From Solidarity to Sellout: The Restoration of Capitalism in Poland by Tadeusz Kowalik

"An authoritative account of how the Polish transformation betrayed the Polish working class and its aspirations."

—Jan Toporowski, SOAS, University of London

[Review published in Socialism and Democracy, vol. 27, no. 1 (March 2013)]

Tadeusz Kowalik, From Solidarity to Sellout: The Restoration of Capitalism in Poland (New York: Monthly Review Press, 2012)

Ludmila Melchior-Yahil

Stony Brook, New York

Professor Tadeusz Kowalik (1926-2012) was one of the few Polish economists who consistently criticized Poland’s transformation to a market economy for failing to satisfy the material and social needs of the majority of the population. From Solidarity to Sellout presents a compilation of Kowalik’s writings on the subject over the past twenty years. As one of the leading intellectuals who supported the Polish working-class movement since the ‘70s (especially during the Solidarity period), the author has an extensive knowledge of both the economic debate and the political meandering that took place in Poland after 1989. In his book he focuses in particular on the so-called Balcerowicz Plan and the ensuing transformation of ownership. (Leszek Balcerowicz, a leading Polish economist and Minister of Finance in the government of Tadeusz Mazowiecki (1989-90), is widely considered the architect of the Polish “jump into the market” strategy.)

The author’s professional condemnation of the social injustice resulting from “shock therapy” is closely related to his personal grief over lost opportunities and the part Polish intellectuals played in bringing negative changes. In his opinion, Solidarity, as “the largest worker movement that twentieth-century Europe experienced” (13), provided Poland with an unprecedented and unrealized chance to create a modern and just society. This assessment of Solidarity determines the scope of the author’s analysis, although his focus is more on micro-political events and debates than on macro social and economic processes or global strategies.

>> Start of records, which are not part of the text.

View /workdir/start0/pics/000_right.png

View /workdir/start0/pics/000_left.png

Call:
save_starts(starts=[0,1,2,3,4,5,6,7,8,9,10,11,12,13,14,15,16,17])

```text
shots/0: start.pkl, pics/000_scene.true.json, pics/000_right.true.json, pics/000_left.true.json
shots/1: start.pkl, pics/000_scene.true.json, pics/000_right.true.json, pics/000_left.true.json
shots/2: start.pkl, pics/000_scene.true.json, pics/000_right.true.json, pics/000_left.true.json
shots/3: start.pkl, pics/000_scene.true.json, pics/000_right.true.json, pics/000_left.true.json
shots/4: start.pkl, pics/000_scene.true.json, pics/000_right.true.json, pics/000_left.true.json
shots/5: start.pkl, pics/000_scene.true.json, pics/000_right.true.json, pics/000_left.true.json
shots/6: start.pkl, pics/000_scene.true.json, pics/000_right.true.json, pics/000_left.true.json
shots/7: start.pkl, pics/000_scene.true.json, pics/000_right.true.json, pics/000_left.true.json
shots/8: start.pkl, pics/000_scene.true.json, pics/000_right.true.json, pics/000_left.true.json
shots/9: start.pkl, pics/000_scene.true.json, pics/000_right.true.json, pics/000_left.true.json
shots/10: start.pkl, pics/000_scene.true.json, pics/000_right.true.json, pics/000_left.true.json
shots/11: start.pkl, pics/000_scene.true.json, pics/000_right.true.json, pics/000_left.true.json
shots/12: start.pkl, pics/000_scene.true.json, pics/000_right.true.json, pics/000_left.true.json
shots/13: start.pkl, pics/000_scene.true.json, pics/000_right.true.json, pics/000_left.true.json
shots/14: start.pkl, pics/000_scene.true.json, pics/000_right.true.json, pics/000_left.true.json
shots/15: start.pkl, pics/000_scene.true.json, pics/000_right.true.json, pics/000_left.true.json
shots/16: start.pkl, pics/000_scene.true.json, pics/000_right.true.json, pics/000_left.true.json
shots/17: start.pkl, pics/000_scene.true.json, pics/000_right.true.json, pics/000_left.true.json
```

Post-1989 Poland appears as a land open to any economic experiments, except, of course, the communist model. The key positions of power were taken by humanitarian intellectuals, later in alliance with the new technocratic-managerial elites (290). Those intellectuals had good intentions, but lacked knowledge and experience in political and business matters. Their good intentions are compared to those of Margaret Thatcher, who “saw no possibility of guiding Great Britain onto the path of more rapid growth without breaking the resistance of the miners” (278). Even if we assume that rapid growth of the national economy was indeed the main goal of both Thatcher and Poland’s first post-1989 government, she did not come to power as a former coal miner union organizer. The tragedy of many Solidarity intellectuals (Jacek Kuron being probably the best example here) stems from the fact that for a variety of reasons, consciously or not, they participated in the destruction of a social movement that they helped to create and which brought them to power. They watched as the workers who had fought in coal mines and shipyards to bring down the nomenklatura of “real socialism,” fell from the position of the most privileged part of the Polish working class to that of the unemployed and destitute.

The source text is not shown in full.